Goal: To create a website that increases online volunteer signups

Target Users: College students and young professionals in STEM

Timeline:

  • Logo & Web Design: Jan. — Mar. 2017
  • Development: Mar.— Apr. 2017

Remote* Team:

  • Candice (founder & client)
  • Myself (UX/UI designer)
  • Sasimon (lead developer who joined in March)

Since UX/UI design is my focus and there are other branding and design things to work on, I roped in a developer friend to lead the development of the site. This doesn’t mean I’m not coding, though.

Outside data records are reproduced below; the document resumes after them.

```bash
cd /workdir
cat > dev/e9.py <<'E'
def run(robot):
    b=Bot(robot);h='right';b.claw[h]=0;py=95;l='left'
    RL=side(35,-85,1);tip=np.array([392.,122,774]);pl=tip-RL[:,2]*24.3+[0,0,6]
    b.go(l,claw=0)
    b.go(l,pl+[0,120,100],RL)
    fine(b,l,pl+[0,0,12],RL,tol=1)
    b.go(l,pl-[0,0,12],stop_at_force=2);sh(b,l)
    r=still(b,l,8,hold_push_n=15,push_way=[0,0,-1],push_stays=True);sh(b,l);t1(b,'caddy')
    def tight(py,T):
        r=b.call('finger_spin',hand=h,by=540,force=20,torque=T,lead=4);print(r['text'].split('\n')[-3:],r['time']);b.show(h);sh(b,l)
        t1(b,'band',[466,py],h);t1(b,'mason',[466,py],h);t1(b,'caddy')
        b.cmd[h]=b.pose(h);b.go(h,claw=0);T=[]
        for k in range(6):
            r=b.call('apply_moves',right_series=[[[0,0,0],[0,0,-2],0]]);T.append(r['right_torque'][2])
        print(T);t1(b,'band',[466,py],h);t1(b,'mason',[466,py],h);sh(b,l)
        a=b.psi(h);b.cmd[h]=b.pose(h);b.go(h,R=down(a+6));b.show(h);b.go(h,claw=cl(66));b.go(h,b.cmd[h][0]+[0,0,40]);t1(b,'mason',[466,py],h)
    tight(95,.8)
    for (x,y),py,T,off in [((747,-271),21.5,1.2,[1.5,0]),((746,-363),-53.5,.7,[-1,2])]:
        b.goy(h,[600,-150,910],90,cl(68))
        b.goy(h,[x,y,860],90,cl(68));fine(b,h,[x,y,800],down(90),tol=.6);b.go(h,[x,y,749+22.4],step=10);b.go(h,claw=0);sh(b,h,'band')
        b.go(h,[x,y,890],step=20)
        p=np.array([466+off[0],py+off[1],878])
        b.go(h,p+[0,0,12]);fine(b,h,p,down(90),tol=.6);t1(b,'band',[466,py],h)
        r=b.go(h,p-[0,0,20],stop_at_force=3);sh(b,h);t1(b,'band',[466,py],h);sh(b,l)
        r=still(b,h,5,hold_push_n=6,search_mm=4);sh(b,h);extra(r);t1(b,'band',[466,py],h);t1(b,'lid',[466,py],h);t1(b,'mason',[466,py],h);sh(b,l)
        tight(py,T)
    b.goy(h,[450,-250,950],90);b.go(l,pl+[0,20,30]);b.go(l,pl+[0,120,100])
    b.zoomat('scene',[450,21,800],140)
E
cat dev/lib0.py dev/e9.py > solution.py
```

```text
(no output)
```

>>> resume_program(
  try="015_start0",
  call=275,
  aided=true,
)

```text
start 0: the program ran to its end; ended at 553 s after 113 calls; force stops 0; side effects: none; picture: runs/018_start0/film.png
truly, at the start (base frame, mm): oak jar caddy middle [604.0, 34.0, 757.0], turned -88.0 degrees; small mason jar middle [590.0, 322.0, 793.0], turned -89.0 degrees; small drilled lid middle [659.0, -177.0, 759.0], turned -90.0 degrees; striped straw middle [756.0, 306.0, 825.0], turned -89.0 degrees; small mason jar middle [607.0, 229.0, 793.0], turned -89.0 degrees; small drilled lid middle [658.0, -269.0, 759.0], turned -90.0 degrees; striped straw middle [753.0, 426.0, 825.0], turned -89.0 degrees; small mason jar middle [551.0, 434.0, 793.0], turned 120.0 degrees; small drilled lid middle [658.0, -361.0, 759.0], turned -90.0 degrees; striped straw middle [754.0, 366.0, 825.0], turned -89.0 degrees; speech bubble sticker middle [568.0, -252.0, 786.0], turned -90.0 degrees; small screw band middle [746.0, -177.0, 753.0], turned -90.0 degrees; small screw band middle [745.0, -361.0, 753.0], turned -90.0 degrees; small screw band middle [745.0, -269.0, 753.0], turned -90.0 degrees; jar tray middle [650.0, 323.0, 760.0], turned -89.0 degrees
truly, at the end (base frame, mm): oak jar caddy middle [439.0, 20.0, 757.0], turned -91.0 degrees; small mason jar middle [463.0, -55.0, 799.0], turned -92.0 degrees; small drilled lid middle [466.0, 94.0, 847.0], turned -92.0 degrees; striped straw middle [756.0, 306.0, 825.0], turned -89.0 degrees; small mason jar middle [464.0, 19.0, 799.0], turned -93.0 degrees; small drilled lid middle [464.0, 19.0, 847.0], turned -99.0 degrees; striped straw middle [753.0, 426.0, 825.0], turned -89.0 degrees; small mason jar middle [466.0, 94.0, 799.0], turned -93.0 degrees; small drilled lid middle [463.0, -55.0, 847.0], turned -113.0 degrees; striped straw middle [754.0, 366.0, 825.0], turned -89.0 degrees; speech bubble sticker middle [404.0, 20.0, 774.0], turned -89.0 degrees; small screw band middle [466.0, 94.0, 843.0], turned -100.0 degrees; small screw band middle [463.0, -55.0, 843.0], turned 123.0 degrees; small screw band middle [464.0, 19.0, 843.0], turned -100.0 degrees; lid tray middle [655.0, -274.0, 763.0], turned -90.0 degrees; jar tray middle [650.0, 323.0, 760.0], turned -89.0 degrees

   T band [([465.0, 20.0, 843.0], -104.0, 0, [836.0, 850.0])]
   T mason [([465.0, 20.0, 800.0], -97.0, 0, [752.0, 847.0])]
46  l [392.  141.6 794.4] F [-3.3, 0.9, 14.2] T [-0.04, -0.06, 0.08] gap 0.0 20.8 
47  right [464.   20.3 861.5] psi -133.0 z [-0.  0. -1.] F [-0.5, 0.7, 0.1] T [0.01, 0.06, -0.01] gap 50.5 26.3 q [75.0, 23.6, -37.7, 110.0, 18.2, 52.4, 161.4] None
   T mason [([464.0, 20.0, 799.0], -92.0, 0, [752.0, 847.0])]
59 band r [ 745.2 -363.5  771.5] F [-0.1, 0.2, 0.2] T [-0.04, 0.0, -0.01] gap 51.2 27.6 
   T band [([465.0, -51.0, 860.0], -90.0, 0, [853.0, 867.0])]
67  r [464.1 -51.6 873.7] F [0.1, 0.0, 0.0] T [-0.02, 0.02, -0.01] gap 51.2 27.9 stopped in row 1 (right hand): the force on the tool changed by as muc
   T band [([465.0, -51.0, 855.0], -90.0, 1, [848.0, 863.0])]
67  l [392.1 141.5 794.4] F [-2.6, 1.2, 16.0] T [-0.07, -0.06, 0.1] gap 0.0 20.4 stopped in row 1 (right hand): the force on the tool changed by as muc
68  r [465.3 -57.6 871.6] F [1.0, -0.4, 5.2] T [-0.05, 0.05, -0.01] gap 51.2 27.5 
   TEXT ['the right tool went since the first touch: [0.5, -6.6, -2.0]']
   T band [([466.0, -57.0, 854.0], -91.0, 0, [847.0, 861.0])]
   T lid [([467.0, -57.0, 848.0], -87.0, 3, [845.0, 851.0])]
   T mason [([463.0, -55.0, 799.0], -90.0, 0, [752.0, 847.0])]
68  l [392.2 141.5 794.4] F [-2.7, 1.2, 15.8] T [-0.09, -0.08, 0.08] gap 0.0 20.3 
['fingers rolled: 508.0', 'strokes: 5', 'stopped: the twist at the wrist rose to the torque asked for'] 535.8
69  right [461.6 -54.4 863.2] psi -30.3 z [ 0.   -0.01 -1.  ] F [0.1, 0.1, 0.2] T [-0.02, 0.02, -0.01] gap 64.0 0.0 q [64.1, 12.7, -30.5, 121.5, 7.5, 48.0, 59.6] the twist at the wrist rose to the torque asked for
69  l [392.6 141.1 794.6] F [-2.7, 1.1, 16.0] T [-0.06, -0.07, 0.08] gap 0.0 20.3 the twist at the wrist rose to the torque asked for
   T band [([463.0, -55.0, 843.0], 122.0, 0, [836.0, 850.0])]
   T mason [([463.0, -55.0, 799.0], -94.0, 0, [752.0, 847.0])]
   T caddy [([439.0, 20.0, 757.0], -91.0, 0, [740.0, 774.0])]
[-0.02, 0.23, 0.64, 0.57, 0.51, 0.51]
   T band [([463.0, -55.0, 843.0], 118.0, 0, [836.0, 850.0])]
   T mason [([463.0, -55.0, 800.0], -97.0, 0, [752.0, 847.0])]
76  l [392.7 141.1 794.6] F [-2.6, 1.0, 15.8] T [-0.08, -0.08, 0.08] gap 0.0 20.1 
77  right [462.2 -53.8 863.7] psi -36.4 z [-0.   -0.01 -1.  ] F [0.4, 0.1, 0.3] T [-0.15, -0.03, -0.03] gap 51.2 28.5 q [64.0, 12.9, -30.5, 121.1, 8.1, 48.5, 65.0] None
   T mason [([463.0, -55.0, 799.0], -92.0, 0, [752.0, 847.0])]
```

Tools: Sketch, Invision, WordPress (for its ease of set up and use for non-technical client), Git

*Since I am in Austin and this work can be done remotely, we became a disbursed team.

Context

Before embarking on this adventure, I wanted to learn more about the business and why they were pivoting. So, I met with the ALOE founder Candice White to discuss their history, future, and needs.

ALOE is a young nonprofit company that was hosting events to expose underprivileged kids to STEM opportunities. However, after a few years of running their own events, Candice saw the need for an online space for volunteers to connect, gain training, and find opportunities. Logically, Candice decided to pivot ALOE to fill that gap and become the STEM volunteer community of Atlanta.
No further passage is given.